Funktionalisierung von Materialien

Die Oberflächen aller Implantate stellen die Grenzfläche zwischen Material und biologischem Umfeld dar. Die Funktionalisierung von Oberflächen wie etwa das gezielte „Drucken“ chemisch unterschiedlicher Areale auf Silizium-, Metall- oder Polymeroberflächen im Nanometermaßstab ermöglicht eine weitere Miniaturisierung von Sensoren, die im oder am Körper dessen Funktionen überwachen und ggf. die Abgabe von Medikamenten aus einem verbundenen System steuern können.
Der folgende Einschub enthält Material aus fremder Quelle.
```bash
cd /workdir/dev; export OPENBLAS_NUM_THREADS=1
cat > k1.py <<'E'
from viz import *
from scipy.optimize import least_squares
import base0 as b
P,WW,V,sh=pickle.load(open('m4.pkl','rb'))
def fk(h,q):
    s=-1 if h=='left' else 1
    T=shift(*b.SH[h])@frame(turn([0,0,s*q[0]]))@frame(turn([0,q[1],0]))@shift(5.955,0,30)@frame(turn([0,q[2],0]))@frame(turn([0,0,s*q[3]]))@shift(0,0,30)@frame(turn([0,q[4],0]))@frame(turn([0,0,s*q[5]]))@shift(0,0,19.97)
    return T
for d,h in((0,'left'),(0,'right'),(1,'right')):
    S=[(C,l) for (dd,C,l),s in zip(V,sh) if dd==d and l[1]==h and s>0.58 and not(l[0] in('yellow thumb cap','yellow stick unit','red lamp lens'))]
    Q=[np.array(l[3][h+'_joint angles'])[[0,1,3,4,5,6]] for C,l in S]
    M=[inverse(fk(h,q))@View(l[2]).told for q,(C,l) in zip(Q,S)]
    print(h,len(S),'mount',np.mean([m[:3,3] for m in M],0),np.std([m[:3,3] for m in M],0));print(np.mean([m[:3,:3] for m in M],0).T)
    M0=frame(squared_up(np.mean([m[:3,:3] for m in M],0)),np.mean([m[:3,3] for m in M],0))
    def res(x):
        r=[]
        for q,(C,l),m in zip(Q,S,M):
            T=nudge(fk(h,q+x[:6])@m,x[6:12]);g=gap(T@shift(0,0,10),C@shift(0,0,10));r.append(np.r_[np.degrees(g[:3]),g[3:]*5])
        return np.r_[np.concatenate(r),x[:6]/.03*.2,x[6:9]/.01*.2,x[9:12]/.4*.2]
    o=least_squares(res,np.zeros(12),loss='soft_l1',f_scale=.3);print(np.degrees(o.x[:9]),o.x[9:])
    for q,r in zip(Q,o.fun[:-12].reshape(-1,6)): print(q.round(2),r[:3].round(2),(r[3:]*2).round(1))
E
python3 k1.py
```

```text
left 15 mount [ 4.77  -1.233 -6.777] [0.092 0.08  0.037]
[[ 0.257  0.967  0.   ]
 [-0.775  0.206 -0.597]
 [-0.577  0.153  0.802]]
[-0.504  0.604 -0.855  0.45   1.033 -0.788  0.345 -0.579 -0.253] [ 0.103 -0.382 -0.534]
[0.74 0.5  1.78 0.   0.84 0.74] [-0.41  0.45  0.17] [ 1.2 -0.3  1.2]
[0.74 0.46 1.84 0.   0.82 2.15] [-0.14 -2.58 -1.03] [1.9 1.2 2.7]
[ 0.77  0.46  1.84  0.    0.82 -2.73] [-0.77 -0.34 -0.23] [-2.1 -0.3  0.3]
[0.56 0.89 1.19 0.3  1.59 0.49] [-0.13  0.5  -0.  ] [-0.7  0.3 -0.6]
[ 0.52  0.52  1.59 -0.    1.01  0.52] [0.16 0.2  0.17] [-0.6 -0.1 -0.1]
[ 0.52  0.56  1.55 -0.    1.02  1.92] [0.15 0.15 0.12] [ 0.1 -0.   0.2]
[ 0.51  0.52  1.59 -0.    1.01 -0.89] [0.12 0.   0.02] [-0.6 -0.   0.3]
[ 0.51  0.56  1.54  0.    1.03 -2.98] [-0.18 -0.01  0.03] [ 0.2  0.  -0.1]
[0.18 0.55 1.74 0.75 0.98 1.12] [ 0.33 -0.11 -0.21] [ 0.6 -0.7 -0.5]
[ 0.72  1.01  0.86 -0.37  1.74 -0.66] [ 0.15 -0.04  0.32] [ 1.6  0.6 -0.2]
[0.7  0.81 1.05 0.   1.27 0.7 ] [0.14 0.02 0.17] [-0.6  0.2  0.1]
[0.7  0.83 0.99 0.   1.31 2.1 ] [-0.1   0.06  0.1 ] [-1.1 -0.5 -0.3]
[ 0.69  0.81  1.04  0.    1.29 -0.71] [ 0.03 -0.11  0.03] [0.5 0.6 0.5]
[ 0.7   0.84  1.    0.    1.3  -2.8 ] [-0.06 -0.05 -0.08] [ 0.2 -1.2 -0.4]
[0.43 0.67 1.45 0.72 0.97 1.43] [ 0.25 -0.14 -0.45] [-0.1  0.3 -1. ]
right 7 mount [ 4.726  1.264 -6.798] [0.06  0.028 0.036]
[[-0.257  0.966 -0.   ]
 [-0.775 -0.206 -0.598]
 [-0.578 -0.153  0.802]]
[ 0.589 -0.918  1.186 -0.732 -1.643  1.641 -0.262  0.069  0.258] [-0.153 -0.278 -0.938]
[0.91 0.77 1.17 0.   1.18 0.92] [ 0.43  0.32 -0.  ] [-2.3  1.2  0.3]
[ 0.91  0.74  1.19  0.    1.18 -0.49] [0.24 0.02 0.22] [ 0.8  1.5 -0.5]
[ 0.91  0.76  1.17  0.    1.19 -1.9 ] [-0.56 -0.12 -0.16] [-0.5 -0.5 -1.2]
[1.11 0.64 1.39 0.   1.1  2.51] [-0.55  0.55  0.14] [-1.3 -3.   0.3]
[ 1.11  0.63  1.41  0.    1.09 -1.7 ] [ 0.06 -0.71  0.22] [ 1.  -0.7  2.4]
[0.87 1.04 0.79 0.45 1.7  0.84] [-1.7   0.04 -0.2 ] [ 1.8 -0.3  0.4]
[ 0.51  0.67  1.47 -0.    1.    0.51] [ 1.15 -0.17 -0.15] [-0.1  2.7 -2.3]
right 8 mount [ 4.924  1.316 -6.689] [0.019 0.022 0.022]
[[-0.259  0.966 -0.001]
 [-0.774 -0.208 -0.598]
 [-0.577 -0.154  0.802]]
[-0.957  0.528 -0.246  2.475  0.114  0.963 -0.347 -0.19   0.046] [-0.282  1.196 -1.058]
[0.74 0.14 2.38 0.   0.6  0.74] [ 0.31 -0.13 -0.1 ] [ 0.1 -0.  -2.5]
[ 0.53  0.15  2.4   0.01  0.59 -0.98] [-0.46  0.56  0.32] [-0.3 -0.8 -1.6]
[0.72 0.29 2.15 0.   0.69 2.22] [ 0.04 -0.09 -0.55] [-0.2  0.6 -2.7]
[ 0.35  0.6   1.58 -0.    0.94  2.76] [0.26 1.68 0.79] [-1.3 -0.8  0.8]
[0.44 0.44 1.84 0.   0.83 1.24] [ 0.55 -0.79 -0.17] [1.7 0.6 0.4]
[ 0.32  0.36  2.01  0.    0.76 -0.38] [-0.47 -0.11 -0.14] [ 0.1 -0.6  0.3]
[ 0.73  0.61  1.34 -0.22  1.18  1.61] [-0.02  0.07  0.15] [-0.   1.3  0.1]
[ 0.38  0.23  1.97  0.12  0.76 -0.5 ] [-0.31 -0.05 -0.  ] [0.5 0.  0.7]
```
Durch die Funktionalisierung von Oberflächen wird eine verbesserte Biokompatibilität der Oberflächen von z. B. intrakorporalen Sensoren erreicht und damit die Fremd-Erkennung/Gewebs-Verkapselung vermindert, die oft als Reaktion des Körpers auf externe (nicht-biokompatible) Komponenten auftritt. Somit optimiert das Verfahren die Biokompatibilität, den Korrosionsschutz, die antimikrobielle Wirkung sowie insgesamt die Verweildauer von Implantaten.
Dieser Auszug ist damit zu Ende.